I think I speak for many Canadian when I say. “WTF just happened here?”. The Saudi record on human rights isn’t a particularly deep dark secret and to call for a what seems to be a bit of leniency in one specific case doesn’t seem as beyond the pale as the Saudi’s seem to think it is.
Would Canada recall its ambassadors and impose sanctions if Norway made light of our decidedly horrible treatment of our First Nations people? I’m pretty sure we wouldn’t. Most likely some diplomatic hand-waves and some impassioned statements about how we’re working hard (we’re not) to improve the lives of all Canadians and then the issues would pass.

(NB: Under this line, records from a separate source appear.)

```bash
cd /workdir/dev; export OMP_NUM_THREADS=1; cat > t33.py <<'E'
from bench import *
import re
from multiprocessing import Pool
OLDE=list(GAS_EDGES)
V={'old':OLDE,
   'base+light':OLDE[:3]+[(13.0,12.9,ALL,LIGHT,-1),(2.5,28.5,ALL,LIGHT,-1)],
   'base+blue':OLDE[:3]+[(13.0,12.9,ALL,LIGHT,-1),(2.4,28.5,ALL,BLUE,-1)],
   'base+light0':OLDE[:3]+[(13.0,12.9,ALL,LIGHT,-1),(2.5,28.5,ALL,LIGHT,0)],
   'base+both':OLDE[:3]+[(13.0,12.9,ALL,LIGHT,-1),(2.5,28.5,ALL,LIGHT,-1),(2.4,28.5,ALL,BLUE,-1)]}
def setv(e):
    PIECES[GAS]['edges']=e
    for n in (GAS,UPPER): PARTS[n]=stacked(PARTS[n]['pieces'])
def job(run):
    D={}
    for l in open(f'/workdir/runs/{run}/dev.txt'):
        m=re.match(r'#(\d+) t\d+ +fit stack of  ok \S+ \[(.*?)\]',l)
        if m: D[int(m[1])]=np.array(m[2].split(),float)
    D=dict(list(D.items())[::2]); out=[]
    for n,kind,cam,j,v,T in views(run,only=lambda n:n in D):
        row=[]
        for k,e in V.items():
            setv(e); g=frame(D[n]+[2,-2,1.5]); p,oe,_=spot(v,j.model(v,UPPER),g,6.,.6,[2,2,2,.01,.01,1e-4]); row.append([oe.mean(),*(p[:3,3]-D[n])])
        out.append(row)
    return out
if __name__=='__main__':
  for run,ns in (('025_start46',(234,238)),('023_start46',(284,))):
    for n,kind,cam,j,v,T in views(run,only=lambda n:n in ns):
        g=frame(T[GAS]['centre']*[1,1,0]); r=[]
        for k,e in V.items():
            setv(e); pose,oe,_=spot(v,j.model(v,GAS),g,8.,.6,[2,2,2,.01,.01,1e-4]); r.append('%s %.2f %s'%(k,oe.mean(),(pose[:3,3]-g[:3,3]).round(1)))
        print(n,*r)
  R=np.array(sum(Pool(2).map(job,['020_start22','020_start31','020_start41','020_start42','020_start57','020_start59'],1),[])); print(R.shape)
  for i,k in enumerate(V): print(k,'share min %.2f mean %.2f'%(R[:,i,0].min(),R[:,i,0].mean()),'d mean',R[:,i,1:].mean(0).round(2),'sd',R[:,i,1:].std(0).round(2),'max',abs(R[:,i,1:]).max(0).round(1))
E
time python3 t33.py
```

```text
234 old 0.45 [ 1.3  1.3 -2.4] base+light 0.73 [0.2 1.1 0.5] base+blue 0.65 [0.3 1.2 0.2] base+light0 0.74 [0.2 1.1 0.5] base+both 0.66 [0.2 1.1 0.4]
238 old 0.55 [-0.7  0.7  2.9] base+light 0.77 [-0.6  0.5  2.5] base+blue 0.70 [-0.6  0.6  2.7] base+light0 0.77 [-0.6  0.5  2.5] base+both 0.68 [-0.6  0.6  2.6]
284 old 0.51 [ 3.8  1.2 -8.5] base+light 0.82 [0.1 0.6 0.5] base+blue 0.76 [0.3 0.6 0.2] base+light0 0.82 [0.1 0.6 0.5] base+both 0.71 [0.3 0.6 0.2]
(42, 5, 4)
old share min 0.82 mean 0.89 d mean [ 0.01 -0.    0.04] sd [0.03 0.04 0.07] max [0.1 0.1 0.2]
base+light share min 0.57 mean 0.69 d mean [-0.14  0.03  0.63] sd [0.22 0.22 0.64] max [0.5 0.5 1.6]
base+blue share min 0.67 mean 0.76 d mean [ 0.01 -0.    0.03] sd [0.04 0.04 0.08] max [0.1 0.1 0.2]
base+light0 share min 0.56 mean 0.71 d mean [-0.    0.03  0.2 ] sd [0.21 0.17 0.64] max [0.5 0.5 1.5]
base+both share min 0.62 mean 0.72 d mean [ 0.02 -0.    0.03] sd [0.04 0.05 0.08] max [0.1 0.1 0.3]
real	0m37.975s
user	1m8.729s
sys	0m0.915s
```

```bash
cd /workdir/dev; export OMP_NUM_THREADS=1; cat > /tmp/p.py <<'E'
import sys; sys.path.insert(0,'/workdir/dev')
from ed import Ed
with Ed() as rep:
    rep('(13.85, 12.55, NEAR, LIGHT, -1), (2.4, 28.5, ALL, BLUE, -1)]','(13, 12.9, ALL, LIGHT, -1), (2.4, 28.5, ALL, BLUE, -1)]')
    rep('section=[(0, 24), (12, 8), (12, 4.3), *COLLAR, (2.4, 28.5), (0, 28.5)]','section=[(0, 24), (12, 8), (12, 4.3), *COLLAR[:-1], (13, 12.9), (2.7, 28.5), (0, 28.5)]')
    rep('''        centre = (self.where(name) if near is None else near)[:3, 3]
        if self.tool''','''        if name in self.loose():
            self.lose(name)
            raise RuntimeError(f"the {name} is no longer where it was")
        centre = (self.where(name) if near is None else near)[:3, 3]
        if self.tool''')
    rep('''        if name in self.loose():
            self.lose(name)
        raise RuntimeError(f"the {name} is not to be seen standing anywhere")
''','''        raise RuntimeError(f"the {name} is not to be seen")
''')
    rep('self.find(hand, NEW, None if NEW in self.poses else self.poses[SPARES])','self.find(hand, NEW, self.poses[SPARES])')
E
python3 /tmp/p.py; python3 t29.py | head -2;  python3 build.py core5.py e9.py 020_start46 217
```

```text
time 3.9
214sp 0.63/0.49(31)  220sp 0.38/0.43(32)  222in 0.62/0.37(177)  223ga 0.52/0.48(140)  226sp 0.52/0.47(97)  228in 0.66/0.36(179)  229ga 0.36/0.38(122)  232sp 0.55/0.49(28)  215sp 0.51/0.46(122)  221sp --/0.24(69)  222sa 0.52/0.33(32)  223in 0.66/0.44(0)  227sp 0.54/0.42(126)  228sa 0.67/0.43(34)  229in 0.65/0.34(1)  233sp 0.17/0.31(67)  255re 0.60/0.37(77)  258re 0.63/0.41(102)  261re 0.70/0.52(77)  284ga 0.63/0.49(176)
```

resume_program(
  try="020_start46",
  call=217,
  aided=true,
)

What is more intriguing is that despite the Saudi backlash, Canada’s government isn’t backing down:
“Foreign Affairs Minister Chrystia Freeland says Canada isn’t backing down from its position that led to diplomatic sanction from Saudi Arabia.
Freeland made the comments Monday afternoon in Vancouver a day after Saudi Arabia announced it would cease new trade deals with Canada and expel the Canadian ambassador.
“I will say Canada is very comfortable with our position. We are always going to speak up for human rights; we’re always going to speak up for women’s rights; and that is not going to change,” she told a news conference.
“Canadians expect our foreign policy to be driven by and to embody Canadian values, and that is how we intend to continue our foreign policy.”
On Friday, Global Affairs Canada had tweeted, “Canada is gravely concerned about additional arrests of civil society and women’s rights activists in Saudi Arabia, including Samar Badawi. We urge the Saudi authorities to immediately release them and all other peaceful human rights activists.”
This is post is just full of WTF’s. Freeland seems to be articulating a values based position on a foreign policy issue. It makes little sense has Saudi Arabia is clearly demonstrating their willingness to go full-trump and punish Canada economically for having the ‘bombast’ to ask them to release a blogger they have detained and are torturing (sorry folks, flogging is torture any way you want to slice it.)
It’s sad that I’m feeling so cynical about this particular story, and continue to look for the angle that the Canadian government is not sharing with the press. Like, since when do nations actually take ethical stands on any issue these days? It just isn’t good for business.
I’m going to continue to follow this story folks, because something just isn’t adding up.